その昔、この地に彦火火出見尊を鎮座し、祭礼を行い、この辺りの開発の神として尊崇する。後、永延元年(九八七)六月二十五日、紀州熊野権現を勧請し、合祀する。承和二年(一三四六)、上和田城主宇都宮泰藤、犬の危急の報を知らず頭首を刀で断ったが、蛇からの難を免がれることができた。

 これは神明の犬によるものであると深く感じ入って犬の霊を犬頭、犬尾の両社に祭って弔う。[やぶちゃん注:以下、略。]

   *

とあって、主人公の名がこことは異なる。

「靑銅百疋」百疋は一貫文であるから、銭一貫文(基準千枚)は前に示したように、江戸中期なら二万五千円。重さは単位同じであるから約三・七五キログラム。
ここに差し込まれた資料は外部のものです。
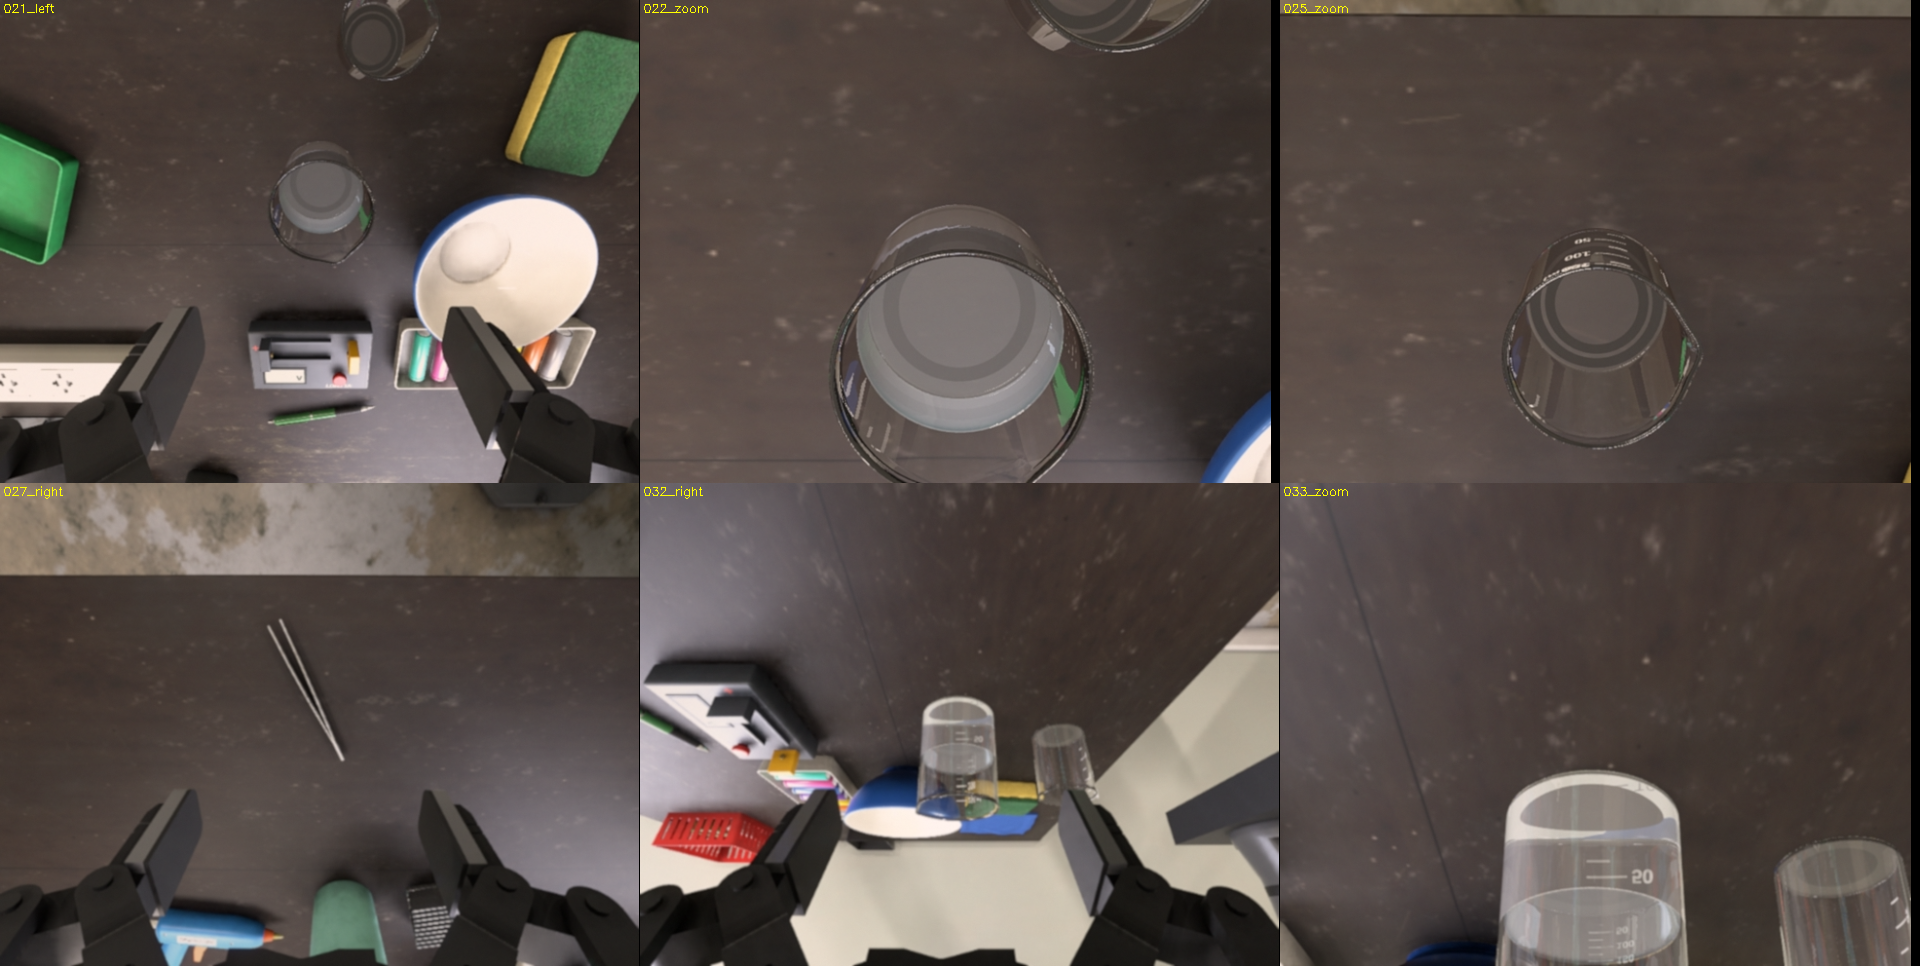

「天正年中」ユリウス暦一五七三年からグレゴリオ暦一五九三年。

「領主宇津左衞門五郞忠茂」大久保氏。個人サイト「三河松平(徳川氏)家臣団の城館跡」の大久保氏の記載によれば、『大久保氏は粟田関白藤原道兼五代の後胤、下野国住人宇都宮左衛門尉朝綱の後裔と伝わ』り『朝綱九代の孫泰藤は、新田義貞に従っていたが』、『義貞戦死ののち越前を落ち』、『三河に移り住んだ。泰藤の孫泰道の代に姓を宇津と改め、その孫昌忠以来松平氏に仕えた』とあり、先の犬尾神社の人物が、この大久保泰藤であることが判る。また、その後裔である、この大久保改め宇津忠茂についても、『松平清康と敵対していた岡崎の松平昌安』(?~大永五(一五二五)年)『を討つべく』、『山中城奇襲を提言実行』した人物とする。さらに、筑後守氏の「筑後守の航海日誌」の「長福寺(大久保一族の墓)」に、この忠茂は天文一六(一五四七)年に愛知県岡崎市竜泉寺町前田にある、この寺に葬られたとある。